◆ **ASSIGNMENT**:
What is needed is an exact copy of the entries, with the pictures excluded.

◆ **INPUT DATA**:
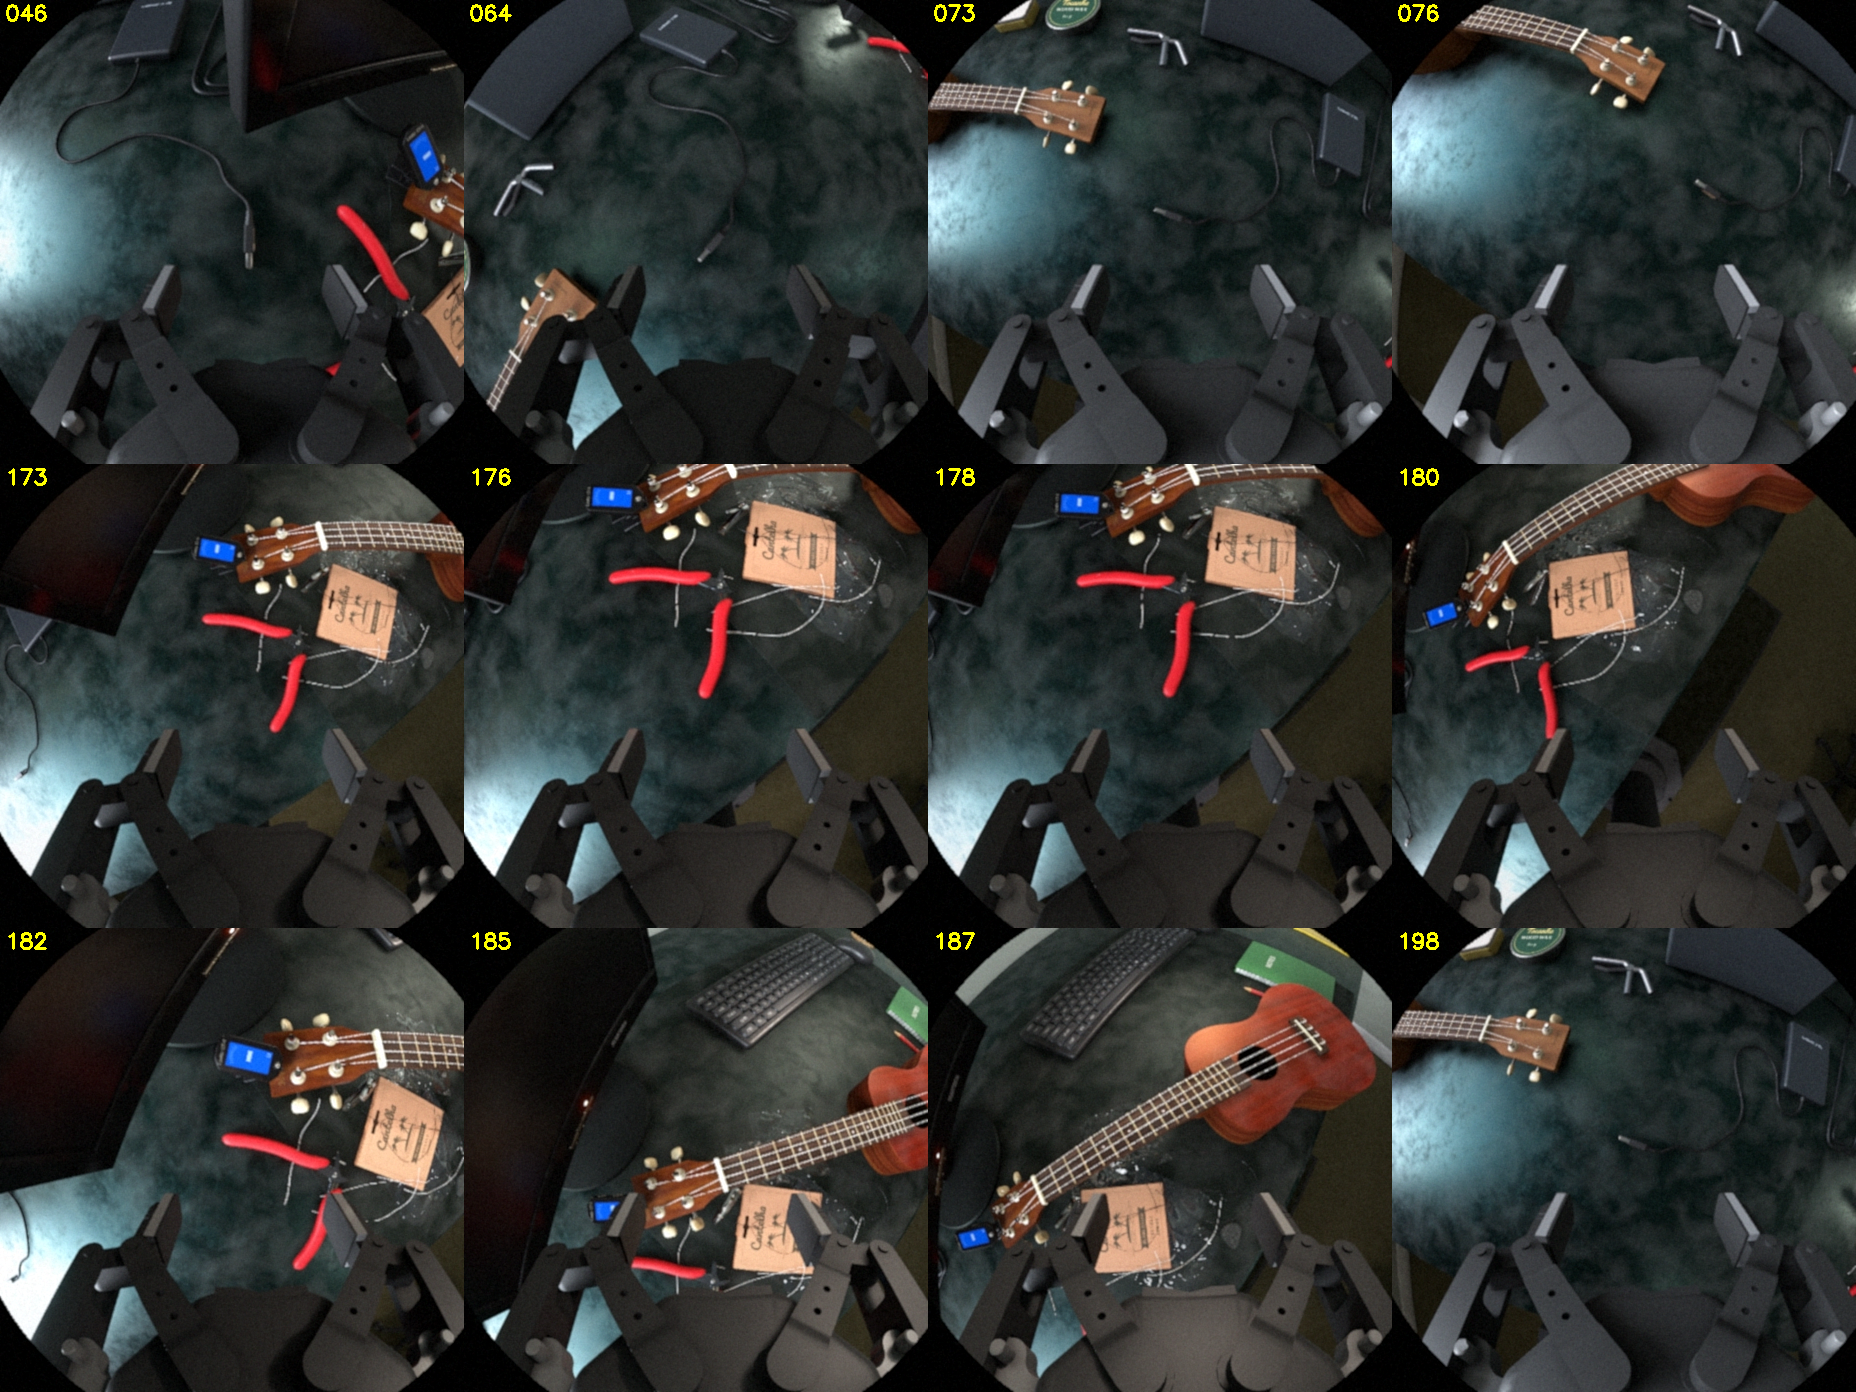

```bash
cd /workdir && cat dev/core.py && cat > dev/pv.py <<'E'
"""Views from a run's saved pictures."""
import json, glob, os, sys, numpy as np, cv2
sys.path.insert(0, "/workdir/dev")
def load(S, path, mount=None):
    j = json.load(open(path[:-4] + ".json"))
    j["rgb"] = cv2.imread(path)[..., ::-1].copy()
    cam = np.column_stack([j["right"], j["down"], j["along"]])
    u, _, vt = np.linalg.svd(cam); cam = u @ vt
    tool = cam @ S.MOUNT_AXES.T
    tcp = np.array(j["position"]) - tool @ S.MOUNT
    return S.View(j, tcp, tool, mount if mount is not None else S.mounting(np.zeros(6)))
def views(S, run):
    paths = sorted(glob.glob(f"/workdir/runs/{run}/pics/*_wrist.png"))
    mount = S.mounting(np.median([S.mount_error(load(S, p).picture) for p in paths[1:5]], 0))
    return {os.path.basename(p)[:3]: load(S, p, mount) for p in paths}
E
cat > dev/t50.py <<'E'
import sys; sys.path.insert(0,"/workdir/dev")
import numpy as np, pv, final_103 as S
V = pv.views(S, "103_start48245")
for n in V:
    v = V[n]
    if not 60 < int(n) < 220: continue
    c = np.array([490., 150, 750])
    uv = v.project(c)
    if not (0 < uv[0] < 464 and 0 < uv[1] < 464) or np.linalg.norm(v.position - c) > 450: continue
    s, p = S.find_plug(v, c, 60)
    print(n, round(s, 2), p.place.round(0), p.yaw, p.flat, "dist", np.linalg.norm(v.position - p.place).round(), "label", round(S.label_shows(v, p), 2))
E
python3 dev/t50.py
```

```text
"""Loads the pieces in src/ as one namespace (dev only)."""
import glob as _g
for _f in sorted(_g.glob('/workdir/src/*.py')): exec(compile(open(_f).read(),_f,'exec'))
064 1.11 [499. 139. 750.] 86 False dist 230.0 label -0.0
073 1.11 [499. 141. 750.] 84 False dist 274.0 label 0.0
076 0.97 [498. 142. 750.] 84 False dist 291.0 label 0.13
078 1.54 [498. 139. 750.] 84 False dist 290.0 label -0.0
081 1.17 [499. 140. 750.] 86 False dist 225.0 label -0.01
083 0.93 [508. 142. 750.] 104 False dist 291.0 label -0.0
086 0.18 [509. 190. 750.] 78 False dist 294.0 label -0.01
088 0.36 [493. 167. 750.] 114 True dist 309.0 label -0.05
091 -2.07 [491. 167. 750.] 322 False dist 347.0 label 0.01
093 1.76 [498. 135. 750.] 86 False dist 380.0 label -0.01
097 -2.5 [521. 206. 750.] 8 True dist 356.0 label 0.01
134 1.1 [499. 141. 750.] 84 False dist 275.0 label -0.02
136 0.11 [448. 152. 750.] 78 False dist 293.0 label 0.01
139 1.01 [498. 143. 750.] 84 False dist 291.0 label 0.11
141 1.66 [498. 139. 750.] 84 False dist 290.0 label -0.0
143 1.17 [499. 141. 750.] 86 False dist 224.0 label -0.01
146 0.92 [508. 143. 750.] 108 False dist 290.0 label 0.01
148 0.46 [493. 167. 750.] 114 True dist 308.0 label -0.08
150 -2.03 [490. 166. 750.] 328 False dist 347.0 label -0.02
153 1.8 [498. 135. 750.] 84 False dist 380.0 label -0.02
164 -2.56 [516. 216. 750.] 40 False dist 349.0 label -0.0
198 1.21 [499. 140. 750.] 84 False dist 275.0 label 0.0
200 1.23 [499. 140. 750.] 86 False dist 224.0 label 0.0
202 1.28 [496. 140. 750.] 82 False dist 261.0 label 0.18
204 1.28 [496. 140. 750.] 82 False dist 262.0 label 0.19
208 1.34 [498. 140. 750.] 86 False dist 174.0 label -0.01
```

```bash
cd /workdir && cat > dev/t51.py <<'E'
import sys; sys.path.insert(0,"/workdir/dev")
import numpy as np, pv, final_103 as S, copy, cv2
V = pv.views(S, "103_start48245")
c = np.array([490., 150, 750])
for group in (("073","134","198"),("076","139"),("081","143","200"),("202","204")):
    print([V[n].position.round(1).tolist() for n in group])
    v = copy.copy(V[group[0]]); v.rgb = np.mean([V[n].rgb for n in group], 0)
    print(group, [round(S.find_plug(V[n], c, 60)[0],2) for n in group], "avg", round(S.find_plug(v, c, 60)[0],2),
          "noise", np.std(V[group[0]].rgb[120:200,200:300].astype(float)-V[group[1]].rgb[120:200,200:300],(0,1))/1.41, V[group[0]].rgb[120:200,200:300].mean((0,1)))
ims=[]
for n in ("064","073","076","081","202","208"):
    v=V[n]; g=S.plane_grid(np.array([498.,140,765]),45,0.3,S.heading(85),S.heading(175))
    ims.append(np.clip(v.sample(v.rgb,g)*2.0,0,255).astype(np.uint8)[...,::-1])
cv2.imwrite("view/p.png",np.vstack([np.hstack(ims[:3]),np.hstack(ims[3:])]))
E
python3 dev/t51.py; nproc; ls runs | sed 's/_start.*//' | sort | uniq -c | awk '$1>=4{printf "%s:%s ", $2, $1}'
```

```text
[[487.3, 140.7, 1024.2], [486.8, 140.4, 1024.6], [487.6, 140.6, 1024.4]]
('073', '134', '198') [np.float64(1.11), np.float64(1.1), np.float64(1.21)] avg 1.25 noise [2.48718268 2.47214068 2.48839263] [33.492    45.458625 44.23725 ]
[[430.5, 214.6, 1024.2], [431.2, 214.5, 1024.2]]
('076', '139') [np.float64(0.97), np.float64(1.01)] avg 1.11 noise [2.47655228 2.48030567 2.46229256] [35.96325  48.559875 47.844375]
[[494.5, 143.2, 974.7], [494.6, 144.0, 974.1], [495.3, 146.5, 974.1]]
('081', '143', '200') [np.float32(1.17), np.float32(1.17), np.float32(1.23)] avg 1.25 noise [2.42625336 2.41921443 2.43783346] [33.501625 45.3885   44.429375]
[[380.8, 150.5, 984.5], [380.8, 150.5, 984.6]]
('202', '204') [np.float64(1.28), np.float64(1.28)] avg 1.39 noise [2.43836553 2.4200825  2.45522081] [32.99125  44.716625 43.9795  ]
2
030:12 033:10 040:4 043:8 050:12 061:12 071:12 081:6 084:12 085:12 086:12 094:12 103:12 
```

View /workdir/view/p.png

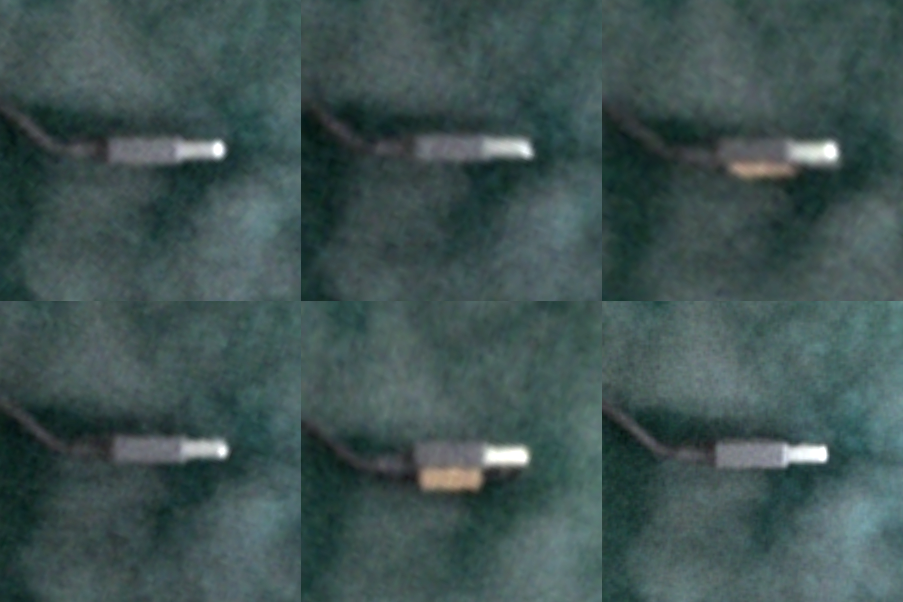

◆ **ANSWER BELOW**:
```bash
cd /workdir && cat dev/core.py && cat > dev/pv.py <<'E'
"""Views from a run's saved pictures."""
import json, glob, os, sys, numpy as np, cv2
sys.path.insert(0, "/workdir/dev")
def load(S, path, mount=None):
    j = json.load(open(path[:-4] + ".json"))
    j["rgb"] = cv2.imread(path)[..., ::-1].copy()
    cam = np.column_stack([j["right"], j["down"], j["along"]])
    u, _, vt = np.linalg.svd(cam); cam = u @ vt
    tool = cam @ S.MOUNT_AXES.T
    tcp = np.array(j["position"]) - tool @ S.MOUNT
    return S.View(j, tcp, tool, mount if mount is not None else S.mounting(np.zeros(6)))
def views(S, run):
    paths = sorted(glob.glob(f"/workdir/runs/{run}/pics/*_wrist.png"))
    mount = S.mounting(np.median([S.mount_error(load(S, p).picture) for p in paths[1:5]], 0))
    return {os.path.basename(p)[:3]: load(S, p, mount) for p in paths}
E
cat > dev/t50.py <<'E'
import sys; sys.path.insert(0,"/workdir/dev")
import numpy as np, pv, final_103 as S
V = pv.views(S, "103_start48245")
for n in V:
    v = V[n]
    if not 60 < int(n) < 220: continue
    c = np.array([490., 150, 750])
    uv = v.project(c)
    if not (0 < uv[0] < 464 and 0 < uv[1] < 464) or np.linalg.norm(v.position - c) > 450: continue
    s, p = S.find_plug(v, c, 60)
    print(n, round(s, 2), p.place.round(0), p.yaw, p.flat, "dist", np.linalg.norm(v.position - p.place).round(), "label", round(S.label_shows(v, p), 2))
E
python3 dev/t50.py
```

```text
"""Loads the pieces in src/ as one namespace (dev only)."""
import glob as _g
for _f in sorted(_g.glob('/workdir/src/*.py')): exec(compile(open(_f).read(),_f,'exec'))
064 1.11 [499. 139. 750.] 86 False dist 230.0 label -0.0
073 1.11 [499. 141. 750.] 84 False dist 274.0 label 0.0
076 0.97 [498. 142. 750.] 84 False dist 291.0 label 0.13
078 1.54 [498. 139. 750.] 84 False dist 290.0 label -0.0
081 1.17 [499. 140. 750.] 86 False dist 225.0 label -0.01
083 0.93 [508. 142. 750.] 104 False dist 291.0 label -0.0
086 0.18 [509. 190. 750.] 78 False dist 294.0 label -0.01
088 0.36 [493. 167. 750.] 114 True dist 309.0 label -0.05
091 -2.07 [491. 167. 750.] 322 False dist 347.0 label 0.01
093 1.76 [498. 135. 750.] 86 False dist 380.0 label -0.01
097 -2.5 [521. 206. 750.] 8 True dist 356.0 label 0.01
134 1.1 [499. 141. 750.] 84 False dist 275.0 label -0.02
136 0.11 [448. 152. 750.] 78 False dist 293.0 label 0.01
139 1.01 [498. 143. 750.] 84 False dist 291.0 label 0.11
141 1.66 [498. 139. 750.] 84 False dist 290.0 label -0.0
143 1.17 [499. 141. 750.] 86 False dist 224.0 label -0.01
146 0.92 [508. 143. 750.] 108 False dist 290.0 label 0.01
148 0.46 [493. 167. 750.] 114 True dist 308.0 label -0.08
150 -2.03 [490. 166. 750.] 328 False dist 347.0 label -0.02
153 1.8 [498. 135. 750.] 84 False dist 380.0 label -0.02
164 -2.56 [516. 216. 750.] 40 False dist 349.0 label -0.0
198 1.21 [499. 140. 750.] 84 False dist 275.0 label 0.0
200 1.23 [499. 140. 750.] 86 False dist 224.0 label 0.0
202 1.28 [496. 140. 750.] 82 False dist 261.0 label 0.18
204 1.28 [496. 140. 750.] 82 False dist 262.0 label 0.19
208 1.34 [498. 140. 750.] 86 False dist 174.0 label -0.01
```

```bash
cd /workdir && cat > dev/t51.py <<'E'
import sys; sys.path.insert(0,"/workdir/dev")
import numpy as np, pv, final_103 as S, copy, cv2
V = pv.views(S, "103_start48245")
c = np.array([490., 150, 750])
for group in (("073","134","198"),("076","139"),("081","143","200"),("202","204")):
    print([V[n].position.round(1).tolist() for n in group])
    v = copy.copy(V[group[0]]); v.rgb = np.mean([V[n].rgb for n in group], 0)
    print(group, [round(S.find_plug(V[n], c, 60)[0],2) for n in group], "avg", round(S.find_plug(v, c, 60)[0],2),
          "noise", np.std(V[group[0]].rgb[120:200,200:300].astype(float)-V[group[1]].rgb[120:200,200:300],(0,1))/1.41, V[group[0]].rgb[120:200,200:300].mean((0,1)))
ims=[]
for n in ("064","073","076","081","202","208"):
    v=V[n]; g=S.plane_grid(np.array([498.,140,765]),45,0.3,S.heading(85),S.heading(175))
    ims.append(np.clip(v.sample(v.rgb,g)*2.0,0,255).astype(np.uint8)[...,::-1])
cv2.imwrite("view/p.png",np.vstack([np.hstack(ims[:3]),np.hstack(ims[3:])]))
E
python3 dev/t51.py; nproc; ls runs | sed 's/_start.*//' | sort | uniq -c | awk '$1>=4{printf "%s:%s ", $2, $1}'
```

```text
[[487.3, 140.7, 1024.2], [486.8, 140.4, 1024.6], [487.6, 140.6, 1024.4]]
('073', '134', '198') [np.float64(1.11), np.float64(1.1), np.float64(1.21)] avg 1.25 noise [2.48718268 2.47214068 2.48839263] [33.492    45.458625 44.23725 ]
[[430.5, 214.6, 1024.2], [431.2, 214.5, 1024.2]]
('076', '139') [np.float64(0.97), np.float64(1.01)] avg 1.11 noise [2.47655228 2.48030567 2.46229256] [35.96325  48.559875 47.844375]
[[494.5, 143.2, 974.7], [494.6, 144.0, 974.1], [495.3, 146.5, 974.1]]
('081', '143', '200') [np.float32(1.17), np.float32(1.17), np.float32(1.23)] avg 1.25 noise [2.42625336 2.41921443 2.43783346] [33.501625 45.3885   44.429375]
[[380.8, 150.5, 984.5], [380.8, 150.5, 984.6]]
('202', '204') [np.float64(1.28), np.float64(1.28)] avg 1.39 noise [2.43836553 2.4200825  2.45522081] [32.99125  44.716625 43.9795  ]
2
030:12 033:10 040:4 043:8 050:12 061:12 071:12 081:6 084:12 085:12 086:12 094:12 103:12 
```

View /workdir/view/p.png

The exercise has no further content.